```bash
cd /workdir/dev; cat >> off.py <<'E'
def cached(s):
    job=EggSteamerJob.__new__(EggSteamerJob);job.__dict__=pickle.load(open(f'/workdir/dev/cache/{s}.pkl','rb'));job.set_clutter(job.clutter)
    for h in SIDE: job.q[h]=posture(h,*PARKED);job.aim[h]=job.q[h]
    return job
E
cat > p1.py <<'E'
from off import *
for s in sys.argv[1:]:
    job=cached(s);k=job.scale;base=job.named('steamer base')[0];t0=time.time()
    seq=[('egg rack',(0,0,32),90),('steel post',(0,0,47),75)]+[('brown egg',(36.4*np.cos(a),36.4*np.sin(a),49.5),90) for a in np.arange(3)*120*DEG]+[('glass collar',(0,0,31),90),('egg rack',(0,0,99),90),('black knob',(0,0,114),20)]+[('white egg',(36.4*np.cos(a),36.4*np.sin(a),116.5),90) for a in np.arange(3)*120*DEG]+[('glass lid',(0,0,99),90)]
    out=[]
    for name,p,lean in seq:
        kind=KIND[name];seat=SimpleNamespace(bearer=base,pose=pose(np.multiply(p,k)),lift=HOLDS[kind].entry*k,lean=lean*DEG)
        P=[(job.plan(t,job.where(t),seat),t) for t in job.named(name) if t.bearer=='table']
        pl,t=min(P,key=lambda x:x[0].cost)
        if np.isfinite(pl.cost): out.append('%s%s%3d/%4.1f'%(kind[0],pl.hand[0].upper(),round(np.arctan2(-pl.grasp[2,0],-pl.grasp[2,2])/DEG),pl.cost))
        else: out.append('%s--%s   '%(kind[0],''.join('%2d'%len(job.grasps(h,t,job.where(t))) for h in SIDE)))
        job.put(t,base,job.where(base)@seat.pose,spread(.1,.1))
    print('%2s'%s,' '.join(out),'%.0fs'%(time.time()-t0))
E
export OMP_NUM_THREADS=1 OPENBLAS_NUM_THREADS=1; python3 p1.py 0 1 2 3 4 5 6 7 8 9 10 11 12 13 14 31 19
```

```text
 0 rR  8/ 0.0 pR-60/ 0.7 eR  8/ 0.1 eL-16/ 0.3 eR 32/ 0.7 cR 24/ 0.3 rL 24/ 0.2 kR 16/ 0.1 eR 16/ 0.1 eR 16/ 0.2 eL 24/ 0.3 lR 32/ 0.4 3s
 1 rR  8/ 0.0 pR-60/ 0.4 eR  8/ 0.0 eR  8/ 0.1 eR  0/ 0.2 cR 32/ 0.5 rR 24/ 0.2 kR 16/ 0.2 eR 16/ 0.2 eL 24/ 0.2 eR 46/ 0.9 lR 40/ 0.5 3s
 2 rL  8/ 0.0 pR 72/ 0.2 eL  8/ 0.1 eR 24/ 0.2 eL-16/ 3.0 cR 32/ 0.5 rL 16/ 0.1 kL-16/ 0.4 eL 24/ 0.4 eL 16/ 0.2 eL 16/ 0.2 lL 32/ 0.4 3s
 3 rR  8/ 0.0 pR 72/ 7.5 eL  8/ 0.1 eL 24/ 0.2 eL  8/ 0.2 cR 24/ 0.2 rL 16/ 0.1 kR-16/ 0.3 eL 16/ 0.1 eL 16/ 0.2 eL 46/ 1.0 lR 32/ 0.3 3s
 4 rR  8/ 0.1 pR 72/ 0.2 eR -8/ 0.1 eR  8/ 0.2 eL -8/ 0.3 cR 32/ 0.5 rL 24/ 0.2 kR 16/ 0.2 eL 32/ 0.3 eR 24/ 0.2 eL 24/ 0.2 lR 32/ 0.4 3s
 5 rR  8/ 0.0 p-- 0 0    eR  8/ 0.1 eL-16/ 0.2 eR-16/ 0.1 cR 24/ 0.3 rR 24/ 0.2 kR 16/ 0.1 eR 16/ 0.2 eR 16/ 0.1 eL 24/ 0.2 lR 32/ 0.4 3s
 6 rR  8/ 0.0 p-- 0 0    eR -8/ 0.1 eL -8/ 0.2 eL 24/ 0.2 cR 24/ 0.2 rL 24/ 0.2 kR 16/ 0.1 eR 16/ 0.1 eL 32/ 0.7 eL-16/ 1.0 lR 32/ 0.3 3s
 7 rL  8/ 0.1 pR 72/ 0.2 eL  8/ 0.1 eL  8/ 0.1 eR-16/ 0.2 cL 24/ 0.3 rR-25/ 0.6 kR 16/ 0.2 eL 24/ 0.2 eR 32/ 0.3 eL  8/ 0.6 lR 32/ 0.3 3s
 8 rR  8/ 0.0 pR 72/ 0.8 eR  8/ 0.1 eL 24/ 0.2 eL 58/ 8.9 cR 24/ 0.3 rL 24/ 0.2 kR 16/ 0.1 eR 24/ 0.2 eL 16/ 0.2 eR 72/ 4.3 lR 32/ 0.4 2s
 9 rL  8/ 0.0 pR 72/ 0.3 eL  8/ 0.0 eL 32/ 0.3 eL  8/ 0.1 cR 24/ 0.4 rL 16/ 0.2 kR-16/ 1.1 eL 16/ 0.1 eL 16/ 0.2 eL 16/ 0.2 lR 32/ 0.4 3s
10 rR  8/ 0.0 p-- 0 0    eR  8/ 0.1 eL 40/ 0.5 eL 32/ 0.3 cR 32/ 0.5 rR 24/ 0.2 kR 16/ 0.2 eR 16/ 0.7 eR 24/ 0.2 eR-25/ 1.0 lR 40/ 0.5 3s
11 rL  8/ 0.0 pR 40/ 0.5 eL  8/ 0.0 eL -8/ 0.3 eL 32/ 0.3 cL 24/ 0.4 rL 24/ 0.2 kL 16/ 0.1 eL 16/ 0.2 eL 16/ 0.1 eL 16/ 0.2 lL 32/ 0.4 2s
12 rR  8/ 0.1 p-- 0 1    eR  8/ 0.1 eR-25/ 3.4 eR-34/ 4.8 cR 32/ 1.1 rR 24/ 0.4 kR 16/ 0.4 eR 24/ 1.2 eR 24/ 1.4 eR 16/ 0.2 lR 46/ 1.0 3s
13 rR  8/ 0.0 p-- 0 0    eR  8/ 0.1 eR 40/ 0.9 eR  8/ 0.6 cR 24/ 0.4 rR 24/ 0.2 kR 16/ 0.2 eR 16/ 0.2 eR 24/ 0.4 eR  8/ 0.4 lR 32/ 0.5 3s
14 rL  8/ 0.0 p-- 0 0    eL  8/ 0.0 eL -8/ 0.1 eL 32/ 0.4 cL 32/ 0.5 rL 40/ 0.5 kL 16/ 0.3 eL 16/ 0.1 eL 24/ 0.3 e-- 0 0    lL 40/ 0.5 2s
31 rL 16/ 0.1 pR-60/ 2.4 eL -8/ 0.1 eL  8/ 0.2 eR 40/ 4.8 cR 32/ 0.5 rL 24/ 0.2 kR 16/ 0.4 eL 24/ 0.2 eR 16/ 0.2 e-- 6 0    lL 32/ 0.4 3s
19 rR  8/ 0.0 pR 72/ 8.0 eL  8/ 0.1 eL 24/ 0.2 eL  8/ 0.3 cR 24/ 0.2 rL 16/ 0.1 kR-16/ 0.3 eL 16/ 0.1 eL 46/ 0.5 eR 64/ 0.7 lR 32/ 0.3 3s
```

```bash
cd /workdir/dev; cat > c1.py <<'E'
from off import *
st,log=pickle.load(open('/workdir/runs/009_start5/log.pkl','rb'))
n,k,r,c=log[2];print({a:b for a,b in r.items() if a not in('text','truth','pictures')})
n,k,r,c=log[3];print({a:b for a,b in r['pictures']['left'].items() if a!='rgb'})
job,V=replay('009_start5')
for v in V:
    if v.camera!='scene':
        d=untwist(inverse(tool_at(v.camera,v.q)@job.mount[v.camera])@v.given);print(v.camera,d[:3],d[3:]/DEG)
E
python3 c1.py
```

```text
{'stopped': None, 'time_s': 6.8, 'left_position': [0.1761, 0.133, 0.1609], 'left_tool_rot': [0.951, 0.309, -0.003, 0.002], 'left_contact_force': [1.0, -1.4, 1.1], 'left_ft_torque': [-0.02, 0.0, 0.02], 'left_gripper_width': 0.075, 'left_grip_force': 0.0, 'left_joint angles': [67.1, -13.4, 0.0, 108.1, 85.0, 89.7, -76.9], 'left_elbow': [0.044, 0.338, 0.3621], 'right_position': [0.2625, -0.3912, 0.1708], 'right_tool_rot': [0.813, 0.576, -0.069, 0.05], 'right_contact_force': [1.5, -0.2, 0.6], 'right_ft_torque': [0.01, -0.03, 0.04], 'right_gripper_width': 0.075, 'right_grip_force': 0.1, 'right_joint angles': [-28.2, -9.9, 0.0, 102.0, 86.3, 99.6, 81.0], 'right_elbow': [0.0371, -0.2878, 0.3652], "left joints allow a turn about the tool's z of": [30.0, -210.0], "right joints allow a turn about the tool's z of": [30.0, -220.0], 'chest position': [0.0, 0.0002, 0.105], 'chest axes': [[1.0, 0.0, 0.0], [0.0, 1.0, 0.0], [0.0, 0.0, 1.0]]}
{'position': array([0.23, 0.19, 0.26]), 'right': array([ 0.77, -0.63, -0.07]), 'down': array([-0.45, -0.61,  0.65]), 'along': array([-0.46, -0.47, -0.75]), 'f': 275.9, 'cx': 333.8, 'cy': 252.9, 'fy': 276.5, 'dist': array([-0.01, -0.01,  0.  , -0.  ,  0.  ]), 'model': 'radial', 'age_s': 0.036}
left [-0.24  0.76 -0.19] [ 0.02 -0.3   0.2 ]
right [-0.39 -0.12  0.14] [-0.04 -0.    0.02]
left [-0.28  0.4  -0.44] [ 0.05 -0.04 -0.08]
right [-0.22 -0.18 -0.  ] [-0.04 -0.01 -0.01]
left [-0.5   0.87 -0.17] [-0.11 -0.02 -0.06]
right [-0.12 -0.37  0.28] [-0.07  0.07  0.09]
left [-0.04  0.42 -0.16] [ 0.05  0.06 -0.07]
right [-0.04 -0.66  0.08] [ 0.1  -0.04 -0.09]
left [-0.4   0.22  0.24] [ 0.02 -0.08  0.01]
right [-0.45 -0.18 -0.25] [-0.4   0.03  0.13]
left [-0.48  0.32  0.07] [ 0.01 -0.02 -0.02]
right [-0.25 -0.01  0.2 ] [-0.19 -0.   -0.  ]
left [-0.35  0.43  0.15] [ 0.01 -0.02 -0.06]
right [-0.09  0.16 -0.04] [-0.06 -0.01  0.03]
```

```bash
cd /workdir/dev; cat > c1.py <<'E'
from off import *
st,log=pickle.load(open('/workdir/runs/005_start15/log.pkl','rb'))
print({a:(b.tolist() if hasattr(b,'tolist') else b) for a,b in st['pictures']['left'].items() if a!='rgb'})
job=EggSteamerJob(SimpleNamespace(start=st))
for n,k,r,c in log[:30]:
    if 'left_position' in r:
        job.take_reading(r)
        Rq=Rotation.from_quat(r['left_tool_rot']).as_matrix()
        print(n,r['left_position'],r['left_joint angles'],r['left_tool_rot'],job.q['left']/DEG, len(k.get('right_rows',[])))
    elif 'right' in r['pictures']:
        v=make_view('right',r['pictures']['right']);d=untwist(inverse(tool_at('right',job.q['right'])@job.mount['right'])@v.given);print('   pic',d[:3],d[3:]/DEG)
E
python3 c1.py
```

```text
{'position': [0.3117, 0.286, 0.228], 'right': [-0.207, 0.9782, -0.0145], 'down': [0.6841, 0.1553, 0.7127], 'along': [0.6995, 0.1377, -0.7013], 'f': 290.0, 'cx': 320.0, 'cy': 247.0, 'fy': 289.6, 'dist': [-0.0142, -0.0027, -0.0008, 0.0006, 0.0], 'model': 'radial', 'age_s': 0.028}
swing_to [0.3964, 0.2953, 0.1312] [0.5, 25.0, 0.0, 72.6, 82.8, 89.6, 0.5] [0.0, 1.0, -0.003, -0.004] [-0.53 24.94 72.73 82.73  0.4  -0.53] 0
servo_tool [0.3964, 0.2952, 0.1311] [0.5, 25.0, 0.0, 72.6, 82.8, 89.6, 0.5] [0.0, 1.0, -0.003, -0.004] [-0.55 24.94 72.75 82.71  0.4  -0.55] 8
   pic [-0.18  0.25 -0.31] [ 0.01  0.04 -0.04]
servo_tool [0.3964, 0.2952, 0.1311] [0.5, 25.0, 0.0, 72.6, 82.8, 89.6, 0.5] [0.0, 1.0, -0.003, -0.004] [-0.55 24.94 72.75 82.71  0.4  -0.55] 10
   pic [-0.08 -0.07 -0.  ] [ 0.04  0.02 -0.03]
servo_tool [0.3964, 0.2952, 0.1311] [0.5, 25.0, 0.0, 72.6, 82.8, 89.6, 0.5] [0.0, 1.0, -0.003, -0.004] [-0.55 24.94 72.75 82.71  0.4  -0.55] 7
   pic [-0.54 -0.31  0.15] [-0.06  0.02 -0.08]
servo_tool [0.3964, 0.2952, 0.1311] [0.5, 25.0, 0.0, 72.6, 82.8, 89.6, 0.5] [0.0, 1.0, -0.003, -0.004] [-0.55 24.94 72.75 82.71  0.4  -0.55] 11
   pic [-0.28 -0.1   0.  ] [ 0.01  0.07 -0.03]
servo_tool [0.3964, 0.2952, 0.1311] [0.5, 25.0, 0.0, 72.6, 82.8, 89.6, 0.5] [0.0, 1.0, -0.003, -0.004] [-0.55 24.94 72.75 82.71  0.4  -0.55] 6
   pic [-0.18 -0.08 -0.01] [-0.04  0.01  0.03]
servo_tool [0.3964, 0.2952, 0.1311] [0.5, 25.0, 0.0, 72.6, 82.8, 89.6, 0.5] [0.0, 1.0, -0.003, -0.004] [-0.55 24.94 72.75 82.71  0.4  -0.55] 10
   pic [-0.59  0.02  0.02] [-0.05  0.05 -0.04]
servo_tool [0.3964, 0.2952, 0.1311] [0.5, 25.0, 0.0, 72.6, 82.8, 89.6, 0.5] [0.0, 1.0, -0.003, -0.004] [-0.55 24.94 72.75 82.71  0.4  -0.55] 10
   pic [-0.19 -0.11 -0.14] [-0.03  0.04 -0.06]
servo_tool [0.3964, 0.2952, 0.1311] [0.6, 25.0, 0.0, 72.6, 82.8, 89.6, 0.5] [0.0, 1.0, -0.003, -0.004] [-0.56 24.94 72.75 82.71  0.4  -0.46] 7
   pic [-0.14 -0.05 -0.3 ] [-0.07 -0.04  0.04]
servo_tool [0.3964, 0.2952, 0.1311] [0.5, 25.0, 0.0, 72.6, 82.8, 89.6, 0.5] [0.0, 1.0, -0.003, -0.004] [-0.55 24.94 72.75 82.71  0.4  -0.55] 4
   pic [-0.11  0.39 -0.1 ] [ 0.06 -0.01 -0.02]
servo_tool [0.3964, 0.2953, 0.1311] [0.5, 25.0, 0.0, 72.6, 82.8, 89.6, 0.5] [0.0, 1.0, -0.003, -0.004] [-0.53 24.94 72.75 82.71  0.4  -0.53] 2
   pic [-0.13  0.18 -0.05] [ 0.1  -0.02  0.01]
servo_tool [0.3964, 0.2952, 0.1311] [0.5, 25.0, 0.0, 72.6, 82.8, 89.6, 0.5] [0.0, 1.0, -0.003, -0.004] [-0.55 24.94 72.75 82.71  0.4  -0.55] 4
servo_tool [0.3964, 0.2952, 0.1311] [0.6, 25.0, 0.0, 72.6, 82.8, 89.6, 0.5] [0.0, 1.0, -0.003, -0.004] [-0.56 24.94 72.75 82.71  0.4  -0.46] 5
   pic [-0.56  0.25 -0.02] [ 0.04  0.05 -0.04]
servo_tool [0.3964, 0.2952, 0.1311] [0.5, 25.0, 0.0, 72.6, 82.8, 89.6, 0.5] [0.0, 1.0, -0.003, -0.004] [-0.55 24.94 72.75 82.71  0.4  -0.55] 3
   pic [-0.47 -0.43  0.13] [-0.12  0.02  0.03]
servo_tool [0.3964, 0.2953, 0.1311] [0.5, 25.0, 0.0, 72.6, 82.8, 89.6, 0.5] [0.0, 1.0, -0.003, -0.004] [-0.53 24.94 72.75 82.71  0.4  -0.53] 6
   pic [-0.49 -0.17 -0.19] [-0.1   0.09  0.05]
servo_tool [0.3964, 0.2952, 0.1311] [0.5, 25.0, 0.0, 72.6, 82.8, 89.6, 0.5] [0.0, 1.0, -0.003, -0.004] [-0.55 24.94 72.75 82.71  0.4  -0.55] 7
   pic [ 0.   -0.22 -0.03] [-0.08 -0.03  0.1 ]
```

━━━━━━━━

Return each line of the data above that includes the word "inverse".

        d=untwist(inverse(tool_at(v.camera,v.q)@job.mount[v.camera])@v.given);print(v.camera,d[:3],d[3:]/DEG)
        v=make_view('right',r['pictures']['right']);d=untwist(inverse(tool_at('right',job.q['right'])@job.mount['right'])@v.given);print('   pic',d[:3],d[3:]/DEG)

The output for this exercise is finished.